10 Steps to Start Using LinkedIn for Your Business
Have you noticed that LinkedIn is no longer just an online CV where job seekers are looking for their next challenge and recruiters are searching for candidates? LinkedIn is a professional social network, a business directory, and a place to get visibility for your company. Below I suggest a 10-step process to start using LinkedIn for your business.
This information is taken from a full-length post, a complete guide really, which you can find here.
10 Steps to Start Using LinkedIn for Your Business
Step 1: Is Your Target Audience on LinkedIn?
Before you get started and excited about increasing your visibility on LinkedIn, you have to analyze your target audience and compare it with LinkedIn’s typical user: majority male, highly educated, and higher average income than on other platforms. Are you the owner of a jewelry store or a travel agency? Then don't bother with LinkedIn. Your audience is on Facebook. But if you are running a Management Consulting, Financial Advice, or any type of service business, then keep on reading—this is for you. To generalize: if you’re in the B2B sector, there’s a good chance that your prospects are on LinkedIn.
Step 2: Your Personal LinkedIn Profile
Your profile is like your business card, website, and elevator speech all in one. I'm sure you've spent some money on your website to make a good first impression. Well, your and your employees' LinkedIn profiles are just as important. Optimize it for search results and make sure it’s customer focused and stands out from the rest. A few things to pay attention to:
- Double-check that the profile photo looks professional.
- Include keywords in your headline, explain who you are helping and what you are helping them with.
- The summary needs to be in the first person and focus on your current position, not be a flashback to the past.
- Include visuals: pictures, video, and slideshare presentations.
- Here are a few other things you should change on your profile.
Step 3: Getting Visibility with Personal Profiles
Congratulations, you have optimized your profile. But now you need some visibility. Remember, your profile is like a website. If you have no traffic to your site, it's pretty useless. In order to get visibility you need to share content, publish your own content via LinkedIn Publisher, and be active and engaging with your network and on LinkedIn Groups.
Step 4: Your LinkedIn Company Page
If you are a business owner, I highly recommend you also create a LinkedIn Company page. Enter a nice visual, a description of your company, information such as your address and website, and then add selected administrators that will help you moderate the page. The power of the company page is not the page itself but the engagement with its followers through the content that’s being shared via the status updates.

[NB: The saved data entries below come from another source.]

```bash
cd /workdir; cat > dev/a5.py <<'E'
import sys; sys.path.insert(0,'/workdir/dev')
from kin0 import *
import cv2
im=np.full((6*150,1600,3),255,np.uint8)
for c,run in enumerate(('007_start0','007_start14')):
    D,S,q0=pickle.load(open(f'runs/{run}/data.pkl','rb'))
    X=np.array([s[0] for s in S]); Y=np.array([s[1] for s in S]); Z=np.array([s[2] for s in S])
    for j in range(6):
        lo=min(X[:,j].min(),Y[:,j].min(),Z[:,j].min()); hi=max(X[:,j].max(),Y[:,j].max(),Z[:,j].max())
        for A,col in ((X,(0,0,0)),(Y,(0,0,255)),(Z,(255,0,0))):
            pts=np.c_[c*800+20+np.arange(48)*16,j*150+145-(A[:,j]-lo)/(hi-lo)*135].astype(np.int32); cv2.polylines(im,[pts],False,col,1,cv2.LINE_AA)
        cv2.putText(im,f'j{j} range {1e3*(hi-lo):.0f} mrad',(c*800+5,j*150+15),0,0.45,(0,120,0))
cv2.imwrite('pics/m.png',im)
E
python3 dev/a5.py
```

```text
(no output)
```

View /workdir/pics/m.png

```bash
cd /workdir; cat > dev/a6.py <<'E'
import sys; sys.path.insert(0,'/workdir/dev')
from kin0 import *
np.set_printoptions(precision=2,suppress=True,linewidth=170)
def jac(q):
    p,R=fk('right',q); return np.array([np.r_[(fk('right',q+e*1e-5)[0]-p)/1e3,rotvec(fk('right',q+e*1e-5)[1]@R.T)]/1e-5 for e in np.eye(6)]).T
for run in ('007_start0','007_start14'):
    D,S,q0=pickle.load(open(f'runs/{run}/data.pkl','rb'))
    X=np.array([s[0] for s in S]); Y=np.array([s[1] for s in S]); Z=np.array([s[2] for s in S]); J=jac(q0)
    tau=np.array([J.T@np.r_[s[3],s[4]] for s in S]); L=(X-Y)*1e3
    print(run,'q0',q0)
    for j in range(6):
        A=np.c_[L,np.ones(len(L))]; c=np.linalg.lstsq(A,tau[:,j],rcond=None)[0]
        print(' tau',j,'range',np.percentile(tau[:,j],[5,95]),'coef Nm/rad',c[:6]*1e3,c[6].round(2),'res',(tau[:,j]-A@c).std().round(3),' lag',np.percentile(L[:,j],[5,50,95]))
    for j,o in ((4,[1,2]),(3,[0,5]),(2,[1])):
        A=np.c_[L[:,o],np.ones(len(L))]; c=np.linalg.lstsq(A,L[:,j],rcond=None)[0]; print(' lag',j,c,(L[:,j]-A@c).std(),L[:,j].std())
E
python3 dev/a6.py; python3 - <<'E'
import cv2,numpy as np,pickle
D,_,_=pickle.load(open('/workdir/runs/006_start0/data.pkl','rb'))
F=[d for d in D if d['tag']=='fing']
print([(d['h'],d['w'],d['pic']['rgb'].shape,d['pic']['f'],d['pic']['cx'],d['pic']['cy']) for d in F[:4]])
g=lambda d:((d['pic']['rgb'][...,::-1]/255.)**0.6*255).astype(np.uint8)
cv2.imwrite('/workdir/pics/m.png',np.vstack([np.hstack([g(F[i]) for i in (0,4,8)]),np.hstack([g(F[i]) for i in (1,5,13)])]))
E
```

Step 5: Get Some Followers for Your Company Page
In order to have followers, you need to continuously communicate about your company page. It needs to be considered one of the best places to stay informed about your company. Add a "follow us" button on your website, email signatures, and newsletter. Mention it when you talk to clients, give public presentations, or attend networking events.
Step 6: Getting Visibility With LinkedIn Company Pages
Now that you have followers, you need to share updates in order to stay in touch with them. Modern companies must think like publishers. Share interesting content in the form of free updates and sponsor some of those updates to reach a new audience. Aim for one update per day, but if that seems too optimistic, aim for a lower number—but one that you can commit to on a regular basis. At least one per week.
Step 7: What Kind of Content Goes on Your LinkedIn Company Page?
"Content is king," they say. And it's true. I would add "contextual and valuable content." Sit together with your team and brainstorm about what type of content you could share with your followers. Vary different types of content (text, audio, video, presentations, etc.) and different types of sources (your own blog, other respected sources in the industry). Then establish an editorial calendar in which you define different content categories and plan who publishes what content.
Step 8: LinkedIn Paid Ads
Ads are another option to get visibility from a very targeted audience for as little as $10 per day. There are different options available. Either small ads that show up in the right-hand column of LinkedIn or sponsored company updates that are visible on the target public's news feed. I find the latter to be more visible and get a higher return on investment.
Step 9: Prospecting on LinkedIn
Up till now we talked about "Inbound" activities, people finding you. LinkedIn is also THE place to identify and proactively search for prospects if you are in the B2B sector. Check out the "Advanced Search" function to find your ideal clients via targeted keyword searches.
Step 10: Engaging With Prospects
The relationship doesn’t end when you add prospects to your network; that’s just the beginning. You then need to engage with them and build a relationship. For example, comment on or share their content, follow and engage with them on Twitter if you see that they are more active there, send them a birthday message, etc.
Will you make marketing on LinkedIn a priority for your business?
If you’re in the B2B sector, your clients are on LinkedIn! So will you invest in learning more about this platform, train your employees, and put in place a focused marketing strategy for your business that is customized to your audience?